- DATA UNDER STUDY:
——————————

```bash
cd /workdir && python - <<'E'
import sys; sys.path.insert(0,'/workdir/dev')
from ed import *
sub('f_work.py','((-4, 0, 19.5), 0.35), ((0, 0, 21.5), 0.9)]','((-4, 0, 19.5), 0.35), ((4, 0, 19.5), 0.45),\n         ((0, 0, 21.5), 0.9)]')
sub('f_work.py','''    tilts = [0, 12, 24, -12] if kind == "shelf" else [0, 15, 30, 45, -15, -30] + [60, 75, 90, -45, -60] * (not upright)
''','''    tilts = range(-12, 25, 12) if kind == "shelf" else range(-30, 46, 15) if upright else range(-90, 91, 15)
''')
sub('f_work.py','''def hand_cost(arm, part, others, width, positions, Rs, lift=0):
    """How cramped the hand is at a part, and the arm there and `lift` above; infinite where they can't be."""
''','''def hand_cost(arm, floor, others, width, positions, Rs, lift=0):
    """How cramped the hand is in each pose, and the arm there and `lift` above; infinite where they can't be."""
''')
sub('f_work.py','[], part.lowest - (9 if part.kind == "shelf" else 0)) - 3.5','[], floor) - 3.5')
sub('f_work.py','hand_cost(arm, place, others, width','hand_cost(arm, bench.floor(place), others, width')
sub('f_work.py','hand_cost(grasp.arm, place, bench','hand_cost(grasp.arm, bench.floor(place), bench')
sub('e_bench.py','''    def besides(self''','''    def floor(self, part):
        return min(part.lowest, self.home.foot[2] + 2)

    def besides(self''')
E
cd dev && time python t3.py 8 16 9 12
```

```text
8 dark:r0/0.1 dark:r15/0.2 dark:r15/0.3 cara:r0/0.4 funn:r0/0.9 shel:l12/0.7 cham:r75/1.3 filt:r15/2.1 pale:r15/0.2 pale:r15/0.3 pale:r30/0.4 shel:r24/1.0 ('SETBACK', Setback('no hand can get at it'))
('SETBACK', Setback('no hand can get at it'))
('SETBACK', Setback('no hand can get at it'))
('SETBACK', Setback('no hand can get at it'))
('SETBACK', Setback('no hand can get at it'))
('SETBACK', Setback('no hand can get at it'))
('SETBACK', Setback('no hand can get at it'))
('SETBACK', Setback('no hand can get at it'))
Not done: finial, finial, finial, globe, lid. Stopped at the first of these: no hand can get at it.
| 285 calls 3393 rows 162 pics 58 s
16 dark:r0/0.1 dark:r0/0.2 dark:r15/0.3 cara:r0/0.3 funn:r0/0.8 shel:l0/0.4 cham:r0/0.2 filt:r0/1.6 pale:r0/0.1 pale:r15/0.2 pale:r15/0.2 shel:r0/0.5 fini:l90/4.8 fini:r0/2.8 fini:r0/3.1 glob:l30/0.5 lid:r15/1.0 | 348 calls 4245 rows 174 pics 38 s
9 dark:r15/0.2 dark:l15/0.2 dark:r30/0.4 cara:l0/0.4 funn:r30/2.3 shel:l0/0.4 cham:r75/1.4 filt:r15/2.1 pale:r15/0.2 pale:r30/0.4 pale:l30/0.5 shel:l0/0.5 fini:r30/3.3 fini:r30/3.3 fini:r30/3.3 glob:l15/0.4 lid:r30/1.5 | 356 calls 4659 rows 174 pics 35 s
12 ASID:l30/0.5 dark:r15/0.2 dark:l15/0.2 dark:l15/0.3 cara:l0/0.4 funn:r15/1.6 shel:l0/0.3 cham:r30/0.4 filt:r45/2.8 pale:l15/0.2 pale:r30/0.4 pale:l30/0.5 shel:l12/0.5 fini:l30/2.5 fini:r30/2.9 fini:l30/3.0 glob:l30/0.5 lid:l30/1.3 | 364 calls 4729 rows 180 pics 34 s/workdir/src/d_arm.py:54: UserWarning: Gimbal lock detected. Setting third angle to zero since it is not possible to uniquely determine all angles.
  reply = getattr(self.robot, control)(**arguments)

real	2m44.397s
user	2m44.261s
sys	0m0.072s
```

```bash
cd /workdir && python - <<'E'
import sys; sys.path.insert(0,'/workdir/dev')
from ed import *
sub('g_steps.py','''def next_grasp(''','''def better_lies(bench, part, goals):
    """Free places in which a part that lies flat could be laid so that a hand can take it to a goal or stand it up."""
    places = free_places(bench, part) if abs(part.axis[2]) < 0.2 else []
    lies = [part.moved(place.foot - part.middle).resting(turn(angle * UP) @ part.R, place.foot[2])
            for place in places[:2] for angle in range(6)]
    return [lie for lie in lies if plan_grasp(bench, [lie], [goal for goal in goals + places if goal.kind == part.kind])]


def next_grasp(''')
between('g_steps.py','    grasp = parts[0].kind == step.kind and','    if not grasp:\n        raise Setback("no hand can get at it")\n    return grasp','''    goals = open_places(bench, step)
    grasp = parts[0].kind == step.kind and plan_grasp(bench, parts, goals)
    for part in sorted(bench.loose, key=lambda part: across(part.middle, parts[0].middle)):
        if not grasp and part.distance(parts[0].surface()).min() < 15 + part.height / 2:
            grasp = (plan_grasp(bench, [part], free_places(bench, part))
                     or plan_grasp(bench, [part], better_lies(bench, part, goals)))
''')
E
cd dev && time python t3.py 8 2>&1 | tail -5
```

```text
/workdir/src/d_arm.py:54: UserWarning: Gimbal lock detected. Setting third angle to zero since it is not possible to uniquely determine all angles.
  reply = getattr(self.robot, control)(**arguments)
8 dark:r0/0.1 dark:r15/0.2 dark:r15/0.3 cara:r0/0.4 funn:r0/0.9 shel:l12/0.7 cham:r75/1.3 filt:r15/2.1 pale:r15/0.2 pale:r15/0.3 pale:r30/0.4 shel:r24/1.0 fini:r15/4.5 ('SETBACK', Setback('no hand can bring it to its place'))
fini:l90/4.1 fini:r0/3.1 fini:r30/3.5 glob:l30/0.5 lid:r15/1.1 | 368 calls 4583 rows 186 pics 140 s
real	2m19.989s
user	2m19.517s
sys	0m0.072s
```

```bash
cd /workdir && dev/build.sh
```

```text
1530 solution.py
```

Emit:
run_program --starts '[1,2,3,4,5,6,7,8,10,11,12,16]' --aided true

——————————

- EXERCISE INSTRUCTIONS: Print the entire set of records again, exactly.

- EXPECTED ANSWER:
```bash
cd /workdir && python - <<'E'
import sys; sys.path.insert(0,'/workdir/dev')
from ed import *
sub('f_work.py','((-4, 0, 19.5), 0.35), ((0, 0, 21.5), 0.9)]','((-4, 0, 19.5), 0.35), ((4, 0, 19.5), 0.45),\n         ((0, 0, 21.5), 0.9)]')
sub('f_work.py','''    tilts = [0, 12, 24, -12] if kind == "shelf" else [0, 15, 30, 45, -15, -30] + [60, 75, 90, -45, -60] * (not upright)
''','''    tilts = range(-12, 25, 12) if kind == "shelf" else range(-30, 46, 15) if upright else range(-90, 91, 15)
''')
sub('f_work.py','''def hand_cost(arm, part, others, width, positions, Rs, lift=0):
    """How cramped the hand is at a part, and the arm there and `lift` above; infinite where they can't be."""
''','''def hand_cost(arm, floor, others, width, positions, Rs, lift=0):
    """How cramped the hand is in each pose, and the arm there and `lift` above; infinite where they can't be."""
''')
sub('f_work.py','[], part.lowest - (9 if part.kind == "shelf" else 0)) - 3.5','[], floor) - 3.5')
sub('f_work.py','hand_cost(arm, place, others, width','hand_cost(arm, bench.floor(place), others, width')
sub('f_work.py','hand_cost(grasp.arm, place, bench','hand_cost(grasp.arm, bench.floor(place), bench')
sub('e_bench.py','''    def besides(self''','''    def floor(self, part):
        return min(part.lowest, self.home.foot[2] + 2)

    def besides(self''')
E
cd dev && time python t3.py 8 16 9 12
```

```text
8 dark:r0/0.1 dark:r15/0.2 dark:r15/0.3 cara:r0/0.4 funn:r0/0.9 shel:l12/0.7 cham:r75/1.3 filt:r15/2.1 pale:r15/0.2 pale:r15/0.3 pale:r30/0.4 shel:r24/1.0 ('SETBACK', Setback('no hand can get at it'))
('SETBACK', Setback('no hand can get at it'))
('SETBACK', Setback('no hand can get at it'))
('SETBACK', Setback('no hand can get at it'))
('SETBACK', Setback('no hand can get at it'))
('SETBACK', Setback('no hand can get at it'))
('SETBACK', Setback('no hand can get at it'))
('SETBACK', Setback('no hand can get at it'))
Not done: finial, finial, finial, globe, lid. Stopped at the first of these: no hand can get at it.
| 285 calls 3393 rows 162 pics 58 s
16 dark:r0/0.1 dark:r0/0.2 dark:r15/0.3 cara:r0/0.3 funn:r0/0.8 shel:l0/0.4 cham:r0/0.2 filt:r0/1.6 pale:r0/0.1 pale:r15/0.2 pale:r15/0.2 shel:r0/0.5 fini:l90/4.8 fini:r0/2.8 fini:r0/3.1 glob:l30/0.5 lid:r15/1.0 | 348 calls 4245 rows 174 pics 38 s
9 dark:r15/0.2 dark:l15/0.2 dark:r30/0.4 cara:l0/0.4 funn:r30/2.3 shel:l0/0.4 cham:r75/1.4 filt:r15/2.1 pale:r15/0.2 pale:r30/0.4 pale:l30/0.5 shel:l0/0.5 fini:r30/3.3 fini:r30/3.3 fini:r30/3.3 glob:l15/0.4 lid:r30/1.5 | 356 calls 4659 rows 174 pics 35 s
12 ASID:l30/0.5 dark:r15/0.2 dark:l15/0.2 dark:l15/0.3 cara:l0/0.4 funn:r15/1.6 shel:l0/0.3 cham:r30/0.4 filt:r45/2.8 pale:l15/0.2 pale:r30/0.4 pale:l30/0.5 shel:l12/0.5 fini:l30/2.5 fini:r30/2.9 fini:l30/3.0 glob:l30/0.5 lid:l30/1.3 | 364 calls 4729 rows 180 pics 34 s/workdir/src/d_arm.py:54: UserWarning: Gimbal lock detected. Setting third angle to zero since it is not possible to uniquely determine all angles.
  reply = getattr(self.robot, control)(**arguments)

real	2m44.397s
user	2m44.261s
sys	0m0.072s
```

```bash
cd /workdir && python - <<'E'
import sys; sys.path.insert(0,'/workdir/dev')
from ed import *
sub('g_steps.py','''def next_grasp(''','''def better_lies(bench, part, goals):
    """Free places in which a part that lies flat could be laid so that a hand can take it to a goal or stand it up."""
    places = free_places(bench, part) if abs(part.axis[2]) < 0.2 else []
    lies = [part.moved(place.foot - part.middle).resting(turn(angle * UP) @ part.R, place.foot[2])
            for place in places[:2] for angle in range(6)]
    return [lie for lie in lies if plan_grasp(bench, [lie], [goal for goal in goals + places if goal.kind == part.kind])]


def next_grasp(''')
between('g_steps.py','    grasp = parts[0].kind == step.kind and','    if not grasp:\n        raise Setback("no hand can get at it")\n    return grasp','''    goals = open_places(bench, step)
    grasp = parts[0].kind == step.kind and plan_grasp(bench, parts, goals)
    for part in sorted(bench.loose, key=lambda part: across(part.middle, parts[0].middle)):
        if not grasp and part.distance(parts[0].surface()).min() < 15 + part.height / 2:
            grasp = (plan_grasp(bench, [part], free_places(bench, part))
                     or plan_grasp(bench, [part], better_lies(bench, part, goals)))
''')
E
cd dev && time python t3.py 8 2>&1 | tail -5
```

```text
/workdir/src/d_arm.py:54: UserWarning: Gimbal lock detected. Setting third angle to zero since it is not possible to uniquely determine all angles.
  reply = getattr(self.robot, control)(**arguments)
8 dark:r0/0.1 dark:r15/0.2 dark:r15/0.3 cara:r0/0.4 funn:r0/0.9 shel:l12/0.7 cham:r75/1.3 filt:r15/2.1 pale:r15/0.2 pale:r15/0.3 pale:r30/0.4 shel:r24/1.0 fini:r15/4.5 ('SETBACK', Setback('no hand can bring it to its place'))
fini:l90/4.1 fini:r0/3.1 fini:r30/3.5 glob:l30/0.5 lid:r15/1.1 | 368 calls 4583 rows 186 pics 140 s
real	2m19.989s
user	2m19.517s
sys	0m0.072s
```

```bash
cd /workdir && dev/build.sh
```

```text
1530 solution.py
```

Emit:
run_program --starts '[1,2,3,4,5,6,7,8,10,11,12,16]' --aided true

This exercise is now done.